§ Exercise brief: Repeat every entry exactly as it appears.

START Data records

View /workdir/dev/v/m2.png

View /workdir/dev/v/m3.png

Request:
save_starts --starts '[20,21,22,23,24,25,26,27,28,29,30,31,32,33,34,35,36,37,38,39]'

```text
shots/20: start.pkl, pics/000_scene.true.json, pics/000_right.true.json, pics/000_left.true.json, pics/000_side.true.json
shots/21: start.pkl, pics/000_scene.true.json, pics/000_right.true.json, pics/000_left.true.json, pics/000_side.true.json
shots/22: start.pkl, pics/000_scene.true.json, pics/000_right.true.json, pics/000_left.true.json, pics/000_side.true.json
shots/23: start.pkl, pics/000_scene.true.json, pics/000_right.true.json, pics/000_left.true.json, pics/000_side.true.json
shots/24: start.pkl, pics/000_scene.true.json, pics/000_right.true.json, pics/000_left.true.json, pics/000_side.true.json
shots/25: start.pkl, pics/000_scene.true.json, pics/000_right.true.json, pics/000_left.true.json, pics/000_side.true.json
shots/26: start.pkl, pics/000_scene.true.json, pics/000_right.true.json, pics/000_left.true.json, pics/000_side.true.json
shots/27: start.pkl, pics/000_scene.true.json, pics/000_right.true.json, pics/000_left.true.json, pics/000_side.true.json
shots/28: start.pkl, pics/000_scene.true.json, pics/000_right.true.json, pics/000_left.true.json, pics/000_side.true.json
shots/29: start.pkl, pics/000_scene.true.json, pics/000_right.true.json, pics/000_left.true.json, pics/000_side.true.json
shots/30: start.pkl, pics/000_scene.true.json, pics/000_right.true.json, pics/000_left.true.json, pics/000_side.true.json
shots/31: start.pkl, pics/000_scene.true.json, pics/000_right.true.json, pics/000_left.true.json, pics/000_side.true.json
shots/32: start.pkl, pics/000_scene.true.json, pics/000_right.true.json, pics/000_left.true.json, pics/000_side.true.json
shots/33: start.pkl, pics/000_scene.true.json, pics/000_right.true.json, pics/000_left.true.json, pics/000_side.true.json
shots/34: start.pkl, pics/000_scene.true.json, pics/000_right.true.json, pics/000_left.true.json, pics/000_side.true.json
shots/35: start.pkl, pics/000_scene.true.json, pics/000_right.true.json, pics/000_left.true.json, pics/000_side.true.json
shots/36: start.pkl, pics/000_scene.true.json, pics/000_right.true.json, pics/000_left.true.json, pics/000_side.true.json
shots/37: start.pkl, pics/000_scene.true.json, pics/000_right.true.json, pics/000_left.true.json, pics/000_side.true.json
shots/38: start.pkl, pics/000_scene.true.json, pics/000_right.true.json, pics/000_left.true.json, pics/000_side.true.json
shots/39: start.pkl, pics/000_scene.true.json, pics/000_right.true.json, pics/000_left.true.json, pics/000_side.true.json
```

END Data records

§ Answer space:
View /workdir/dev/v/m2.png

View /workdir/dev/v/m3.png

Request:
save_starts --starts '[20,21,22,23,24,25,26,27,28,29,30,31,32,33,34,35,36,37,38,39]'

```text
shots/20: start.pkl, pics/000_scene.true.json, pics/000_right.true.json, pics/000_left.true.json, pics/000_side.true.json
shots/21: start.pkl, pics/000_scene.true.json, pics/000_right.true.json, pics/000_left.true.json, pics/000_side.true.json
shots/22: start.pkl, pics/000_scene.true.json, pics/000_right.true.json, pics/000_left.true.json, pics/000_side.true.json
shots/23: start.pkl, pics/000_scene.true.json, pics/000_right.true.json, pics/000_left.true.json, pics/000_side.true.json
shots/24: start.pkl, pics/000_scene.true.json, pics/000_right.true.json, pics/000_left.true.json, pics/000_side.true.json
shots/25: start.pkl, pics/000_scene.true.json, pics/000_right.true.json, pics/000_left.true.json, pics/000_side.true.json
shots/26: start.pkl, pics/000_scene.true.json, pics/000_right.true.json, pics/000_left.true.json, pics/000_side.true.json
shots/27: start.pkl, pics/000_scene.true.json, pics/000_right.true.json, pics/000_left.true.json, pics/000_side.true.json
shots/28: start.pkl, pics/000_scene.true.json, pics/000_right.true.json, pics/000_left.true.json, pics/000_side.true.json
shots/29: start.pkl, pics/000_scene.true.json, pics/000_right.true.json, pics/000_left.true.json, pics/000_side.true.json
shots/30: start.pkl, pics/000_scene.true.json, pics/000_right.true.json, pics/000_left.true.json, pics/000_side.true.json
shots/31: start.pkl, pics/000_scene.true.json, pics/000_right.true.json, pics/000_left.true.json, pics/000_side.true.json
shots/32: start.pkl, pics/000_scene.true.json, pics/000_right.true.json, pics/000_left.true.json, pics/000_side.true.json
shots/33: start.pkl, pics/000_scene.true.json, pics/000_right.true.json, pics/000_left.true.json, pics/000_side.true.json
shots/34: start.pkl, pics/000_scene.true.json, pics/000_right.true.json, pics/000_left.true.json, pics/000_side.true.json
shots/35: start.pkl, pics/000_scene.true.json, pics/000_right.true.json, pics/000_left.true.json, pics/000_side.true.json
shots/36: start.pkl, pics/000_scene.true.json, pics/000_right.true.json, pics/000_left.true.json, pics/000_side.true.json
shots/37: start.pkl, pics/000_scene.true.json, pics/000_right.true.json, pics/000_left.true.json, pics/000_side.true.json
shots/38: start.pkl, pics/000_scene.true.json, pics/000_right.true.json, pics/000_left.true.json, pics/000_side.true.json
shots/39: start.pkl, pics/000_scene.true.json, pics/000_right.true.json, pics/000_left.true.json, pics/000_side.true.json
```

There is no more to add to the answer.